Die Ausbildungsoffensive Zehdenick, ein Gemeinschaftsprojekt der Stadt Zehdenick und der Exin-Oberschule, wird es auch in diesem Jahr wieder geben. Trotz Corona werde man an diesem Format festhalten und keine digitale Form des Austausches wählen. Es sei der Wunsch vieler, vor allem kleinerer Unternehmen, den Kontakt mit Interessenten um einen Ausbildungsplatz zu suchen, von Angesicht zu Angesicht unter Einhalt eines strengen Hygienekonzeptes, kündigten Schulleiter Karl-Heinz Jünger und Wirtschaftsförderin Uta Kupsch am Donnerstag an.
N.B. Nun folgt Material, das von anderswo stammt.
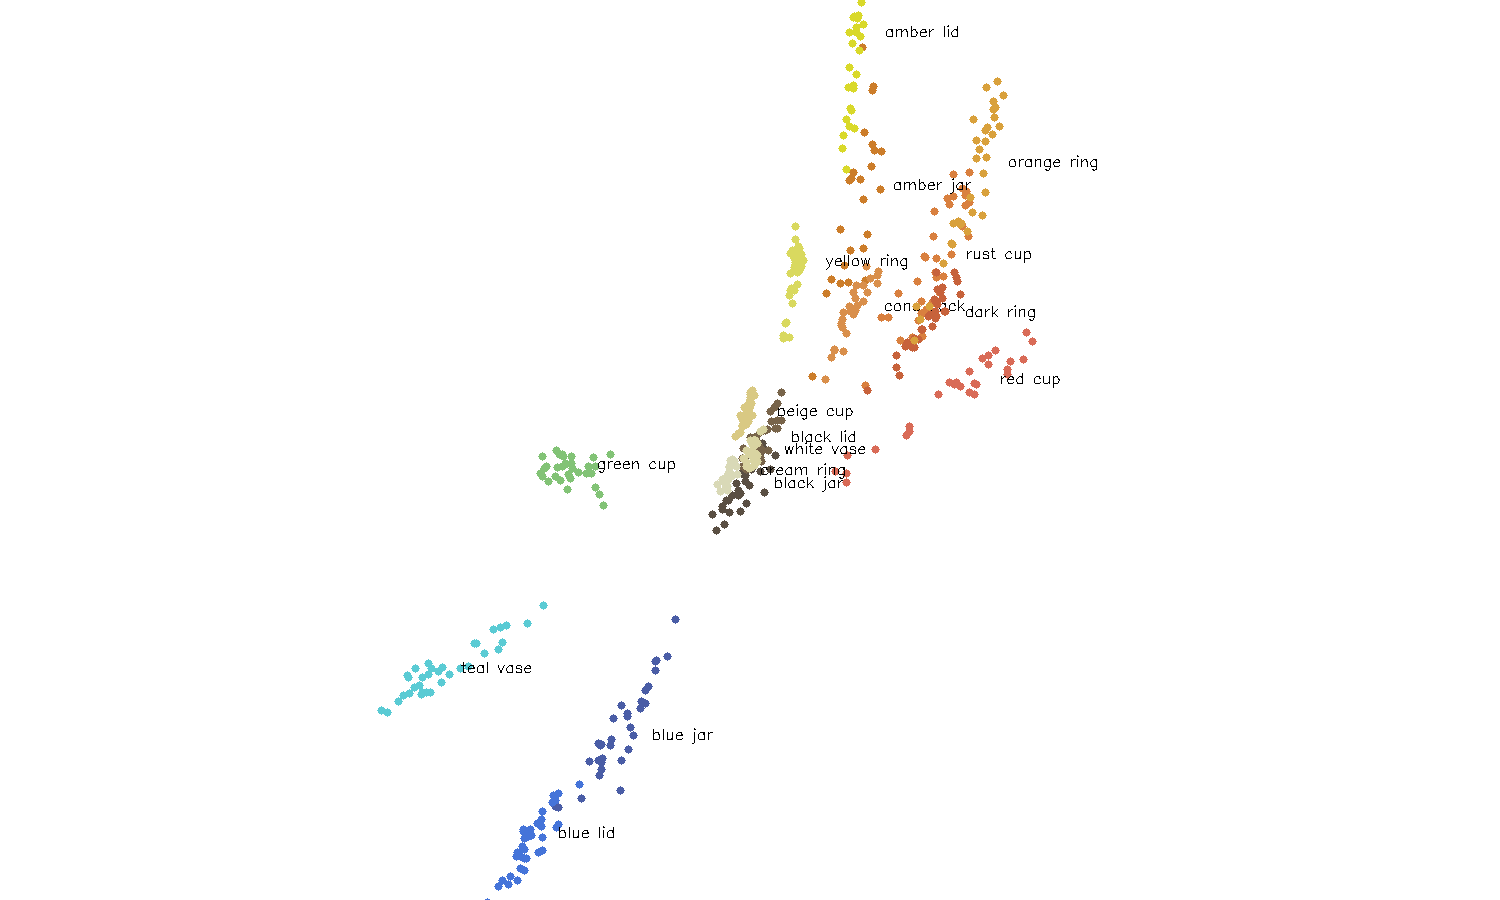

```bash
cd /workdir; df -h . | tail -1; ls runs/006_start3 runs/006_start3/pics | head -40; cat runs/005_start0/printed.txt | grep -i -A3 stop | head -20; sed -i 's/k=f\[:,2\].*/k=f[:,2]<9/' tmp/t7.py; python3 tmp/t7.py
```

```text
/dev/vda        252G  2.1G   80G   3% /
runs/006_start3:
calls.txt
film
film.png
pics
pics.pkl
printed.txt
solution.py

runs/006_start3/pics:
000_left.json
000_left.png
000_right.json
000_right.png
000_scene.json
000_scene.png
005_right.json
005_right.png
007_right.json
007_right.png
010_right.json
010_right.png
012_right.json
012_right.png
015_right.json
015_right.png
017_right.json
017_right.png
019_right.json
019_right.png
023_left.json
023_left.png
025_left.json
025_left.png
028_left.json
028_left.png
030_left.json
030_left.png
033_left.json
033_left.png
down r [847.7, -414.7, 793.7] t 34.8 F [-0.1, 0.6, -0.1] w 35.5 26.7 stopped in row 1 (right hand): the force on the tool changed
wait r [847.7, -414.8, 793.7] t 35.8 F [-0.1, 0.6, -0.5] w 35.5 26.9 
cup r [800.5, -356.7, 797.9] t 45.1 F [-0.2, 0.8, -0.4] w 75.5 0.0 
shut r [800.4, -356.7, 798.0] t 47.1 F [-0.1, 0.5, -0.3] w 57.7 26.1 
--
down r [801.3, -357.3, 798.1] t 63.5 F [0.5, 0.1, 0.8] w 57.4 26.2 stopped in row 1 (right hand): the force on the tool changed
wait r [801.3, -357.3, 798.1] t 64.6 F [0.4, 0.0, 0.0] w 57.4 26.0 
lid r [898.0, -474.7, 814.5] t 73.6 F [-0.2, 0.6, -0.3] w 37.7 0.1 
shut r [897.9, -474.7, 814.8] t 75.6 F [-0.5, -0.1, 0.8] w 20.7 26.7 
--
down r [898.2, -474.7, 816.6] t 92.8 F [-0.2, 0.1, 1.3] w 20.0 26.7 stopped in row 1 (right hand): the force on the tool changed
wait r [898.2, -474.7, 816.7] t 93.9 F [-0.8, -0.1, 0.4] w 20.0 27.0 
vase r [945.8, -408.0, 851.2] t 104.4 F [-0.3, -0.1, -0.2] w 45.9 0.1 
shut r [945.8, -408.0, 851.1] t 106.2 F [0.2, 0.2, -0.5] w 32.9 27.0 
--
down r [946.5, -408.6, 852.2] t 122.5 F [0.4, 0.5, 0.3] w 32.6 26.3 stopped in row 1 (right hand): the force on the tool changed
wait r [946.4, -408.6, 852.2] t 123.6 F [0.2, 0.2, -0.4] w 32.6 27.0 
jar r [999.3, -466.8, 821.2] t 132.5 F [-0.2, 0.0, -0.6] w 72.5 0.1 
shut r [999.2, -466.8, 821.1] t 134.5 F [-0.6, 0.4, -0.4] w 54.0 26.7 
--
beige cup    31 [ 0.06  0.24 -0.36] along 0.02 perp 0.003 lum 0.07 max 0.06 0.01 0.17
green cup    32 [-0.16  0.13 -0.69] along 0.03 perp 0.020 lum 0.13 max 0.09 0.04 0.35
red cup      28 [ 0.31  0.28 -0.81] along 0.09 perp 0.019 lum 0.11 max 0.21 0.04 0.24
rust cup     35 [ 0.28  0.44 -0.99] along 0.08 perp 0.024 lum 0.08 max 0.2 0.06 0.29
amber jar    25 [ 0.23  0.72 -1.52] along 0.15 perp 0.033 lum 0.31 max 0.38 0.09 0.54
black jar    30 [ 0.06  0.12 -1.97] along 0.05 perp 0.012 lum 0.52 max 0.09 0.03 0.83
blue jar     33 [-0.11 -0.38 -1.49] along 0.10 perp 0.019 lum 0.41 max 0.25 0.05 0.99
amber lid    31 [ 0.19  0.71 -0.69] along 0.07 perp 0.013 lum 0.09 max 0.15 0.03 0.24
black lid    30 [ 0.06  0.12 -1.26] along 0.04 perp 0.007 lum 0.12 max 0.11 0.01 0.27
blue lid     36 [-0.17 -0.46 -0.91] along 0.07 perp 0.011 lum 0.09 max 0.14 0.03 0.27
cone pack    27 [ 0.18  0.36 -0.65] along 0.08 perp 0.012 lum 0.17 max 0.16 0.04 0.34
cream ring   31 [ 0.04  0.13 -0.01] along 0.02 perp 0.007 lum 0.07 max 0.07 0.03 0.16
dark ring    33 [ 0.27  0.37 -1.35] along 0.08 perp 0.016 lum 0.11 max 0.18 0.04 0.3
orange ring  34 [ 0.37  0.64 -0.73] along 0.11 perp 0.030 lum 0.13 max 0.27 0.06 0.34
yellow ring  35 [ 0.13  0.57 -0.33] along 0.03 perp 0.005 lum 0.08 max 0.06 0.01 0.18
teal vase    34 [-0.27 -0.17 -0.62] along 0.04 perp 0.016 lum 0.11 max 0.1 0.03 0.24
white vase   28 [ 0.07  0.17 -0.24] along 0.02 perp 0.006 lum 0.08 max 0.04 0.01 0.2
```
Die kleine Ausbildungsmesse, die sich als Ergänzung zur großen Zehdenicker Lehrstellenbörse versteht, findet am 17. November ab 12.30 Uhr statt. Sie gibt vor allem sehr kleinen Firmen die Chance, sich um Nachwuchs zu kümmern. Allerdings werden auch einige größere Betriebe wieder mit von der Partie sein.

Überwältigende Resonanz bei der Akquise

Die Resonanz sei überwältigend gewesen. „Es hat richtig Spaß gemacht, die Unternehmen für die Ausbildungsoffensive zu akquirieren“, berichtete Uta Kupsch. So sei es sogar gelungen, noch mehr Betriebe für die Teilnahme zu gewinnen. Mit den Agrargesellschaften Bergsdorf und Wesendorf seien diesmal auch zwei Arbeitgeber von sogenannten Grünen Berufen vertreten. Erstmalig ist auch das Georg-Mendheim-Oberstufenzentrum Zehdenick unter den Ausstellern. Das OSZ wird für die Abitur- und Fachabiturausbildung in Zehdenick werben und seine beruflichen Bildungsgänge vorstellen.

Umzug in die Turnhalle ermöglicht Einhaltung der Abstandsregeln

Um die notwendigen Abstandsregeln einhalten zu können, zieht die Ausbildungsmesse vom Schulgebäude in die benachbarte Turnhalle um. Dort ist nicht nur ausreichend Platz für die 20 Aussteller, sondern auch für jeweils 70 Schüler und deren Eltern. Um das Ganze noch weiter zu entzerren, wird es zwei Durchgänge geben. Teilnehmen werden die 9. und 10. Klassen der Exin-Oberschule und erstmalig auch die 12. Klasse des Beruflichen Gymnasiums Zehdenick. Denn auch unter angehenden Abiturienten gebe es durchaus Interessenten an einer Ausbildung in Zehdenick. Jeder Schüler hat die Möglichkeit, sich bei zwei Firmen vorzustellen. Darüber hinaus ist es vorgesehen, noch einen Termin für eine Betriebsbesichtigung zu vereinbaren, um diese näher kennenzulernen und womöglich das Gespräch mit Azubis zu führen. Auch das ist neu. Denn voriges Jahr fand dieses zweites Gespräch in der Schule selbst statt, fand aber nicht die gewünschte Resonanz.

Am 1. Dezember wird Betriebsluft geschnuppert

Deshalb haben die Schüler am 1. Dezember ab 13.30 Uhr Gelegenheit, Betriebsluft zu schnuppern und vielleicht sogar schon einen Praktikumsplatz festzumachen. Bei der Ausbildungsoffensive gehe es einmal mehr darum, die Jugendlichen in der Region zu halten, wenn sie ihren Schulabschluss in der Tasche haben. Wenn sie der Region den Rücken kehren, gingen sie der Stadt verloren. Dabei seien vor allem Handwerksbetrieb vor Ort auf Nachwuchs dringend angewiesen, erläuterten die Initiatoren ihr Konzept.